With the recent rise of meme stocks– both in the market and in the media – there has been plenty of talk about short squeezes and their impact. While short squeezes themselves are not a new concept, the unique market characteristics of 2021 have ushered them into the mainstream. Given the current market landscape, a sound understanding of short squeezes is critical in making informed investment decisions.
The COVID-19 pandemic lockdowns resulted in working from home and the distribution of stimulus checks, which when mixed with Reddit as a communications platform for retail investors, helped to fuel the meme stock phenomenon. A meme stock the term being used to describe any publicly traded company whose popularity stems from the use of social media platforms which draw everyday investors to purchase shares. [1] Classic examples from this year include GameStop and AMC, both of which have showed tremendous and at times ludicrous growth fueled by retail investors.
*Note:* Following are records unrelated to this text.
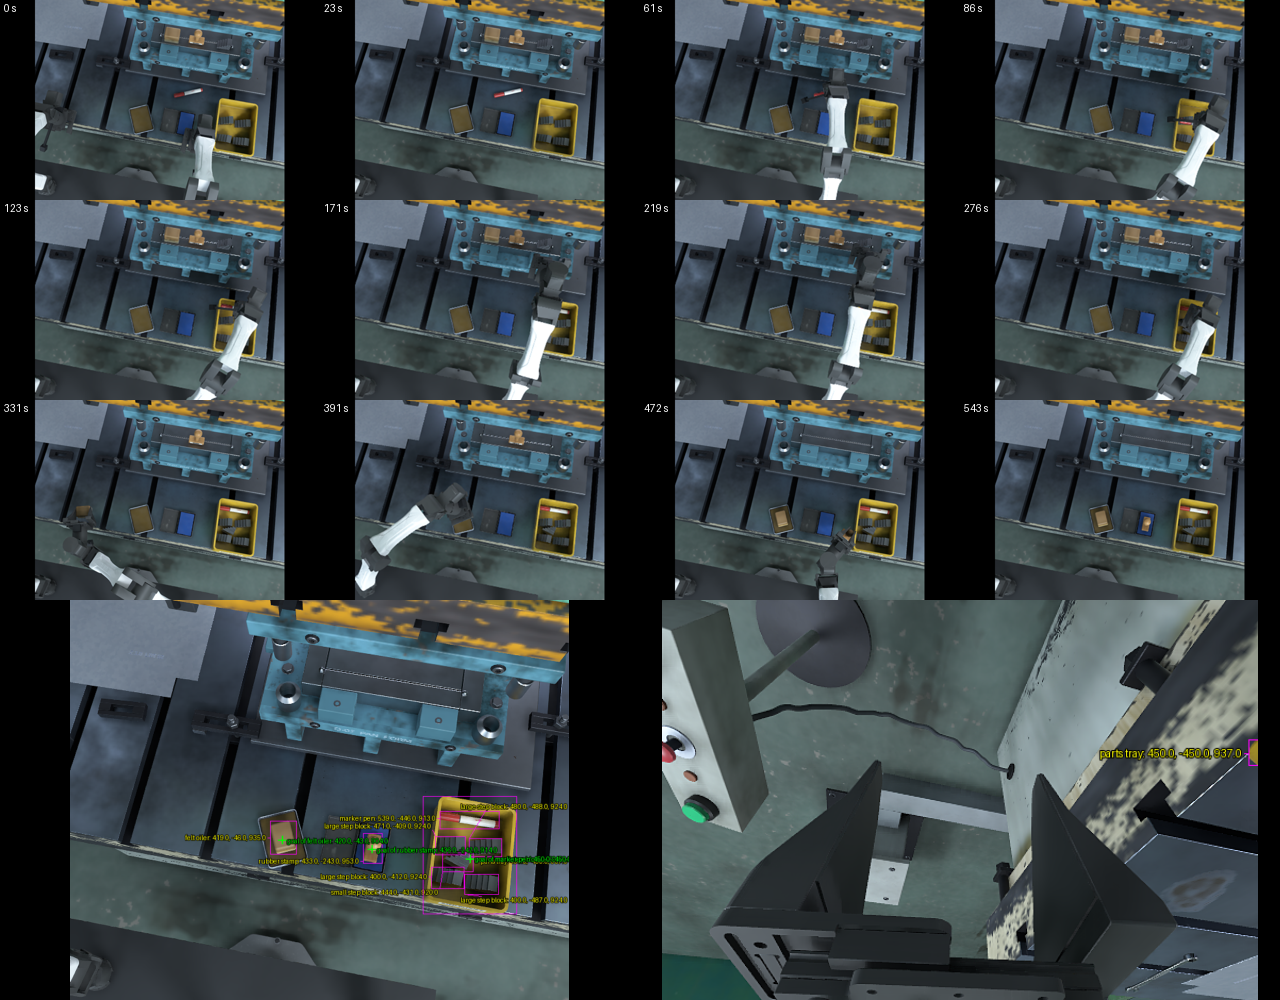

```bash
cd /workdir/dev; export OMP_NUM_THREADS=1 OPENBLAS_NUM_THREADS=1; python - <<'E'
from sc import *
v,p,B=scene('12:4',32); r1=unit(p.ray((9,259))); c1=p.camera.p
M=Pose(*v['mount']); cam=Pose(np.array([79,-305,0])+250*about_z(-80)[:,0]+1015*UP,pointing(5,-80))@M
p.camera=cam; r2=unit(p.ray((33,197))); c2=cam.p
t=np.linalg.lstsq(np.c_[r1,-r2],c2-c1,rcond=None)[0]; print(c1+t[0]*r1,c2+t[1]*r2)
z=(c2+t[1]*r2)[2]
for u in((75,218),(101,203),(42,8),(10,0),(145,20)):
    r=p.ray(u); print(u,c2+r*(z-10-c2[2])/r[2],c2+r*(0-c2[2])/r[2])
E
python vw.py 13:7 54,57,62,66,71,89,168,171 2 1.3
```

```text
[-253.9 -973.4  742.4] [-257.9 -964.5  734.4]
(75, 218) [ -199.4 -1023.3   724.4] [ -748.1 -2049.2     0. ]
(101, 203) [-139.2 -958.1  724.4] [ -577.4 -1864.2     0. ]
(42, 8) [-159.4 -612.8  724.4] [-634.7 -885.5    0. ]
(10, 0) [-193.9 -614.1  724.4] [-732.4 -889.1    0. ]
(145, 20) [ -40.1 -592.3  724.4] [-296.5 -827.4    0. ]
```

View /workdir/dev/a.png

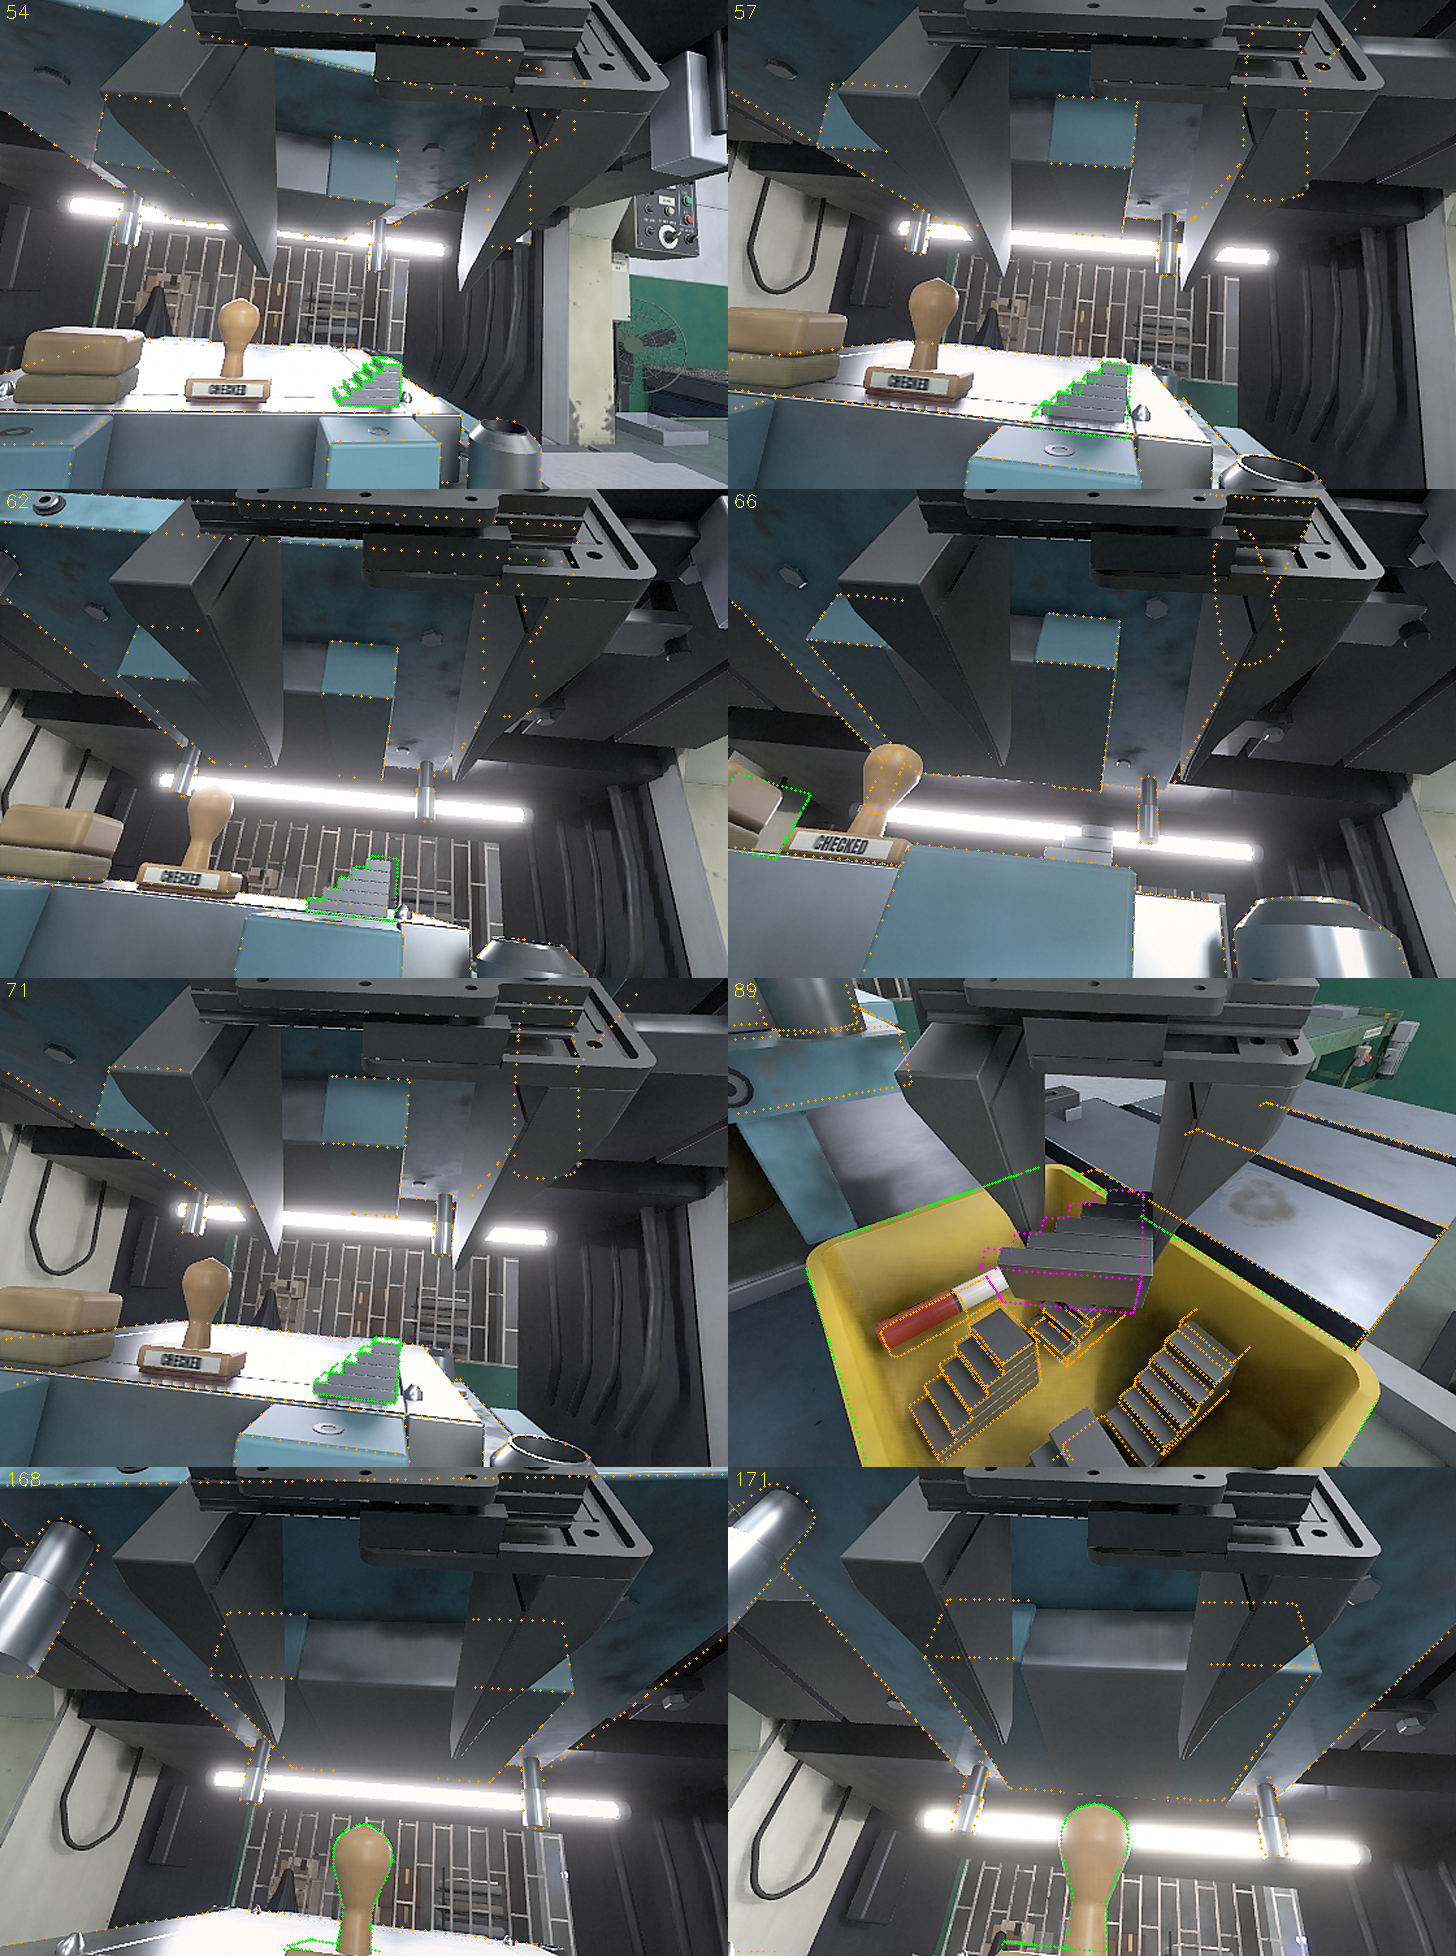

A short squeeze occurs when a stock’s price is rapidly driven up not because of any fundamental addition of value, but instead because of an excess of short selling. A short sale occurs when an investor makes an investment betting that the price of a stock will fall. This can take many forms, but commonly occurs when an institutional investor like a hedge fund believes a stock is overvalued and will soon fall, allowing them to turn a profit. The hedge fund will sell stock it ‘borrowed’ hoping that when they have to deliver the stock, its price will have fallen and they can purchase the stock that they have to deliver at a lower price.
When other investors, like retail investors on Reddit or other social media, realize a stock is being heavily shorted, they begin buying up the stock as well. As a result, the stock price increases in line with the laws of supply and demand, rather than decreasing as the investors with short positions had hoped. This triggers the short squeeze, and results in short sellers being forced to resolve their positions at potentially huge losses. In the case of GameStop, short sellers lost almost $2 billion collectively over a two-day span in February 2021 as a result of a short squeeze.
Recently, AMC Entertainment, another meme stock, has also shown strong short interest, and its price has skyrocketed. At the height of the COVID-19 pandemic, AMC’s ability to keep its theater doors open had faltered, making it a target for short sellers. However, retail investors began showing interest as the price increased from $2 in early January 2021 to $20 by the end of the month.
Since then, the price had hovered at around $10 until late May as COVID vaccinations led to loosening restrictions across the United States. Between May 4, 2021, and June 4, 2021, AMC’s stock price was up a massive 410% to $47.91, in part because of easing COVID restrictions, and also in part because of promises made by AMC’s CEO to shareholders. [2]
While AMC’s meteoric rise feels based at least partially in fact, since the company is indeed adding more value to the market now, with eased COVID restrictions, than they could have back in early 2021 at the height of the pandemic, experts still believe the stock is overvalued as no real changes have been made to their financials just yet. [3]
Whether or not a short squeeze ensues, its important to understand the actual value behind an investment before making any investment decisions. While shorting stocks may appear exciting, especially when get-rich-quick stories are echoed over social media, the most sound investments often take time.